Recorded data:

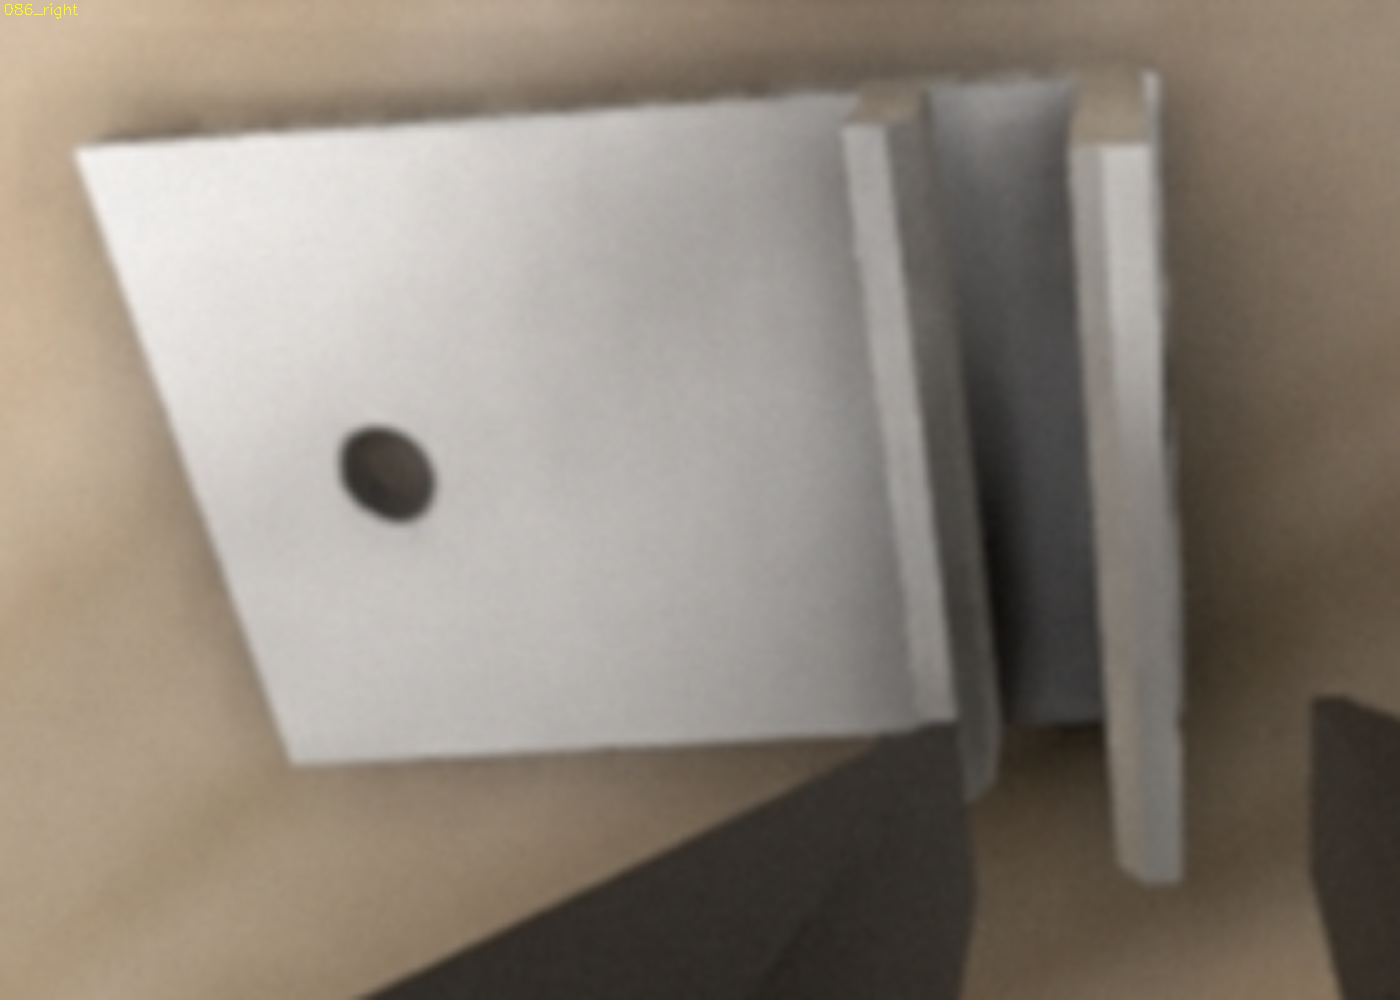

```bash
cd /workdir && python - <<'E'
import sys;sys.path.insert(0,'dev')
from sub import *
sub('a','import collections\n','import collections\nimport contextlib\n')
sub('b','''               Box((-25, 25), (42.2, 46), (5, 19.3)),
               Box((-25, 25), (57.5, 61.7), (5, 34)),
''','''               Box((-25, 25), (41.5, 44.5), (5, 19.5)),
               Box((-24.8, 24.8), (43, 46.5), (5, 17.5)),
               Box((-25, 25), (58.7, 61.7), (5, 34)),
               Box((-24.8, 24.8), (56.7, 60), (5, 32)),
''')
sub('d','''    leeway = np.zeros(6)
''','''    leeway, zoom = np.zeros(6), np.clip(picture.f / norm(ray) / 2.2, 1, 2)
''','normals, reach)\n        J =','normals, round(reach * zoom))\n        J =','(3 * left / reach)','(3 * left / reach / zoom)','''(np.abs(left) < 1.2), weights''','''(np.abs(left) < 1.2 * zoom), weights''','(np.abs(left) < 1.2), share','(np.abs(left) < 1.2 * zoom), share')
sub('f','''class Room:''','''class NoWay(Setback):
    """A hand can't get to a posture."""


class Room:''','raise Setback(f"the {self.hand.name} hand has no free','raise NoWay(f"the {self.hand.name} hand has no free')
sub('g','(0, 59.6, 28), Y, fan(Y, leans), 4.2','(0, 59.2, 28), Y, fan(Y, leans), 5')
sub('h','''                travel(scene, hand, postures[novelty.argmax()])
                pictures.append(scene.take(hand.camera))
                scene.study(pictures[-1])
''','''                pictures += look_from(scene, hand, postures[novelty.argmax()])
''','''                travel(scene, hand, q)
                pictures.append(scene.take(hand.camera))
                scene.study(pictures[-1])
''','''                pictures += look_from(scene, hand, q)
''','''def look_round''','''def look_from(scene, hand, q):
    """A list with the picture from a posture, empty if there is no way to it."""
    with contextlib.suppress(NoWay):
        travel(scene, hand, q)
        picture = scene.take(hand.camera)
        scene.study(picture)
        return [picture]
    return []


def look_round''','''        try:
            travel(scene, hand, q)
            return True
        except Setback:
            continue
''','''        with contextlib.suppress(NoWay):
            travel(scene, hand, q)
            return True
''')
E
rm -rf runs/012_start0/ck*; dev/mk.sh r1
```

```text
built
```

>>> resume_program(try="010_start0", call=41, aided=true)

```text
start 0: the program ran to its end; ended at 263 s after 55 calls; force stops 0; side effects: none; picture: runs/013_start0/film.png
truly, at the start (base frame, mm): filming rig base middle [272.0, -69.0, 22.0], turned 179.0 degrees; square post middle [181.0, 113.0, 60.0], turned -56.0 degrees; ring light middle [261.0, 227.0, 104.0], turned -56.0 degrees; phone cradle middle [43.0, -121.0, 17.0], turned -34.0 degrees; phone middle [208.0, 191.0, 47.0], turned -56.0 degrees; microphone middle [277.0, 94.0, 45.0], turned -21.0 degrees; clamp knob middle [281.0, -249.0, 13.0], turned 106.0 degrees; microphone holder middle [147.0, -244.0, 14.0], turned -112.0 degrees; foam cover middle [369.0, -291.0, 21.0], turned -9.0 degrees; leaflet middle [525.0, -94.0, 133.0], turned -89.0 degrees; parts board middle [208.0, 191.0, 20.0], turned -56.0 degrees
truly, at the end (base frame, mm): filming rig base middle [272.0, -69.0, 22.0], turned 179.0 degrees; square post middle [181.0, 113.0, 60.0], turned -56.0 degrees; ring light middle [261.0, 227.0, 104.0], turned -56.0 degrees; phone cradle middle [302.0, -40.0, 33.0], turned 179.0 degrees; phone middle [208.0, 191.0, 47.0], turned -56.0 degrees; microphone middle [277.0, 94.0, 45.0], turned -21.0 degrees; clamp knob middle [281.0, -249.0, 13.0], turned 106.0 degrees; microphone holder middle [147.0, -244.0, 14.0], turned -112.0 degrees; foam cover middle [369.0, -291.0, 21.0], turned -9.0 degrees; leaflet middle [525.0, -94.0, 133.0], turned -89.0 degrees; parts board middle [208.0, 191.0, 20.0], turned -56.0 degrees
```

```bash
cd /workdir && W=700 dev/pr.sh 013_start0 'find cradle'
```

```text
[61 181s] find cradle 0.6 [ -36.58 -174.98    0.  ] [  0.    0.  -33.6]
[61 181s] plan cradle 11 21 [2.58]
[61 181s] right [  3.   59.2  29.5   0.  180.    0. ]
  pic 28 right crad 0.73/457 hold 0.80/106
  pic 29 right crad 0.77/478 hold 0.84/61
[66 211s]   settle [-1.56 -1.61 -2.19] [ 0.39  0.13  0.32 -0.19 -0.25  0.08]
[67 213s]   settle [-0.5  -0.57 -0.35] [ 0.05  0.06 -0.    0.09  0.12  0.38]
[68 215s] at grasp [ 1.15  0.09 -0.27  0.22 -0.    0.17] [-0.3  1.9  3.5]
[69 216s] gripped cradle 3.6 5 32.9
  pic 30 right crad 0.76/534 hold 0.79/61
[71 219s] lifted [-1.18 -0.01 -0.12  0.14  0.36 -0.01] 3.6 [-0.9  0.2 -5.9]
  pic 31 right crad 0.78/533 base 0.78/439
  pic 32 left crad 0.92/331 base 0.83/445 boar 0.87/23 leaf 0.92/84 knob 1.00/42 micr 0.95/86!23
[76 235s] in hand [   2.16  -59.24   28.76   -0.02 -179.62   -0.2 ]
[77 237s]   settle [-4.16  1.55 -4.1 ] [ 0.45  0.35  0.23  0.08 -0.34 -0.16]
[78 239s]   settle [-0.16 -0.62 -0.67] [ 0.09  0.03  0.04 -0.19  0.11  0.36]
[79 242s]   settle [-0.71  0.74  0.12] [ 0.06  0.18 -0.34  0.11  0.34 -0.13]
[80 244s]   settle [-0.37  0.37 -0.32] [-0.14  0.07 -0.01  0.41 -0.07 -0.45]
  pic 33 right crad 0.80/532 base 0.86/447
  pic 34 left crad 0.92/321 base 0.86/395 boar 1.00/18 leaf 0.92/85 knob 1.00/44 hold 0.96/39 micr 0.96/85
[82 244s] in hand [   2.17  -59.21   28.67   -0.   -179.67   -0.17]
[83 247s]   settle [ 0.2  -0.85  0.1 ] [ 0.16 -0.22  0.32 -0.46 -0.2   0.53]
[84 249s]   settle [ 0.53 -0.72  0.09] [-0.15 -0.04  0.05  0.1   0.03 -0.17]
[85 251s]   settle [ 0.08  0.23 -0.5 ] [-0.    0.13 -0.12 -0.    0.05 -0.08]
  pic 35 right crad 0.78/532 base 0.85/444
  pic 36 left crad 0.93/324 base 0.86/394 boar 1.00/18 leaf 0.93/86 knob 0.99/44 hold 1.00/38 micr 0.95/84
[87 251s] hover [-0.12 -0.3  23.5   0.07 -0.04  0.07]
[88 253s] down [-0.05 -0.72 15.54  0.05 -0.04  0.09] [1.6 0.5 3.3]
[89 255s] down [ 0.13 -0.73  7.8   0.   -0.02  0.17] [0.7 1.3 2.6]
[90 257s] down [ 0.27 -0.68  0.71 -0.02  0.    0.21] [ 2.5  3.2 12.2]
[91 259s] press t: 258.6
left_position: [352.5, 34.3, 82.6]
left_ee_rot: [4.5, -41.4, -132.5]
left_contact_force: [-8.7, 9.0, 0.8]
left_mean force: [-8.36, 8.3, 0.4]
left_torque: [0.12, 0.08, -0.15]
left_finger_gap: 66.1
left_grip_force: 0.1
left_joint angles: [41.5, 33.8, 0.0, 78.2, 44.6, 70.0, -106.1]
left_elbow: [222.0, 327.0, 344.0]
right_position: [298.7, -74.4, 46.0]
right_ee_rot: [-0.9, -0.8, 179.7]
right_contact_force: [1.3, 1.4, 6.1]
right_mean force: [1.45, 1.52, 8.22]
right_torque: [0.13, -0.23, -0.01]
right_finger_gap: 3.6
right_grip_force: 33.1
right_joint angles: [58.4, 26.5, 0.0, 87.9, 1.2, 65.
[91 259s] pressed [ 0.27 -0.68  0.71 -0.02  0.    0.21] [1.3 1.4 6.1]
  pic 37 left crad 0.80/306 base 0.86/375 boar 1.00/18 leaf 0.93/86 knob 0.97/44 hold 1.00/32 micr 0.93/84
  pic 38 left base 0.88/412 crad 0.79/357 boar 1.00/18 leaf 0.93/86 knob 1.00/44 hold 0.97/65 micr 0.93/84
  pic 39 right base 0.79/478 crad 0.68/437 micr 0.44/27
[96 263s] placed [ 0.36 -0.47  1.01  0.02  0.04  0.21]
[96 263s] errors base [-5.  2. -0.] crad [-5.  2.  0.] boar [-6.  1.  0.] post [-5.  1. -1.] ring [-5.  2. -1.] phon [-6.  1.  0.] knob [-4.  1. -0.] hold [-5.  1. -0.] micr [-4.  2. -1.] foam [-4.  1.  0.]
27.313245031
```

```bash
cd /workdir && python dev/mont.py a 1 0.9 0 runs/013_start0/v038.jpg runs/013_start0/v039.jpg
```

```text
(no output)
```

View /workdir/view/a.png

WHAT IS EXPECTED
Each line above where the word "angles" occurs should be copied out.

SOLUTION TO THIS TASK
left_joint angles: [41.5, 33.8, 0.0, 78.2, 44.6, 70.0, -106.1]
right_joint angles: [58.4, 26.5, 0.0, 87.9, 1.2, 65.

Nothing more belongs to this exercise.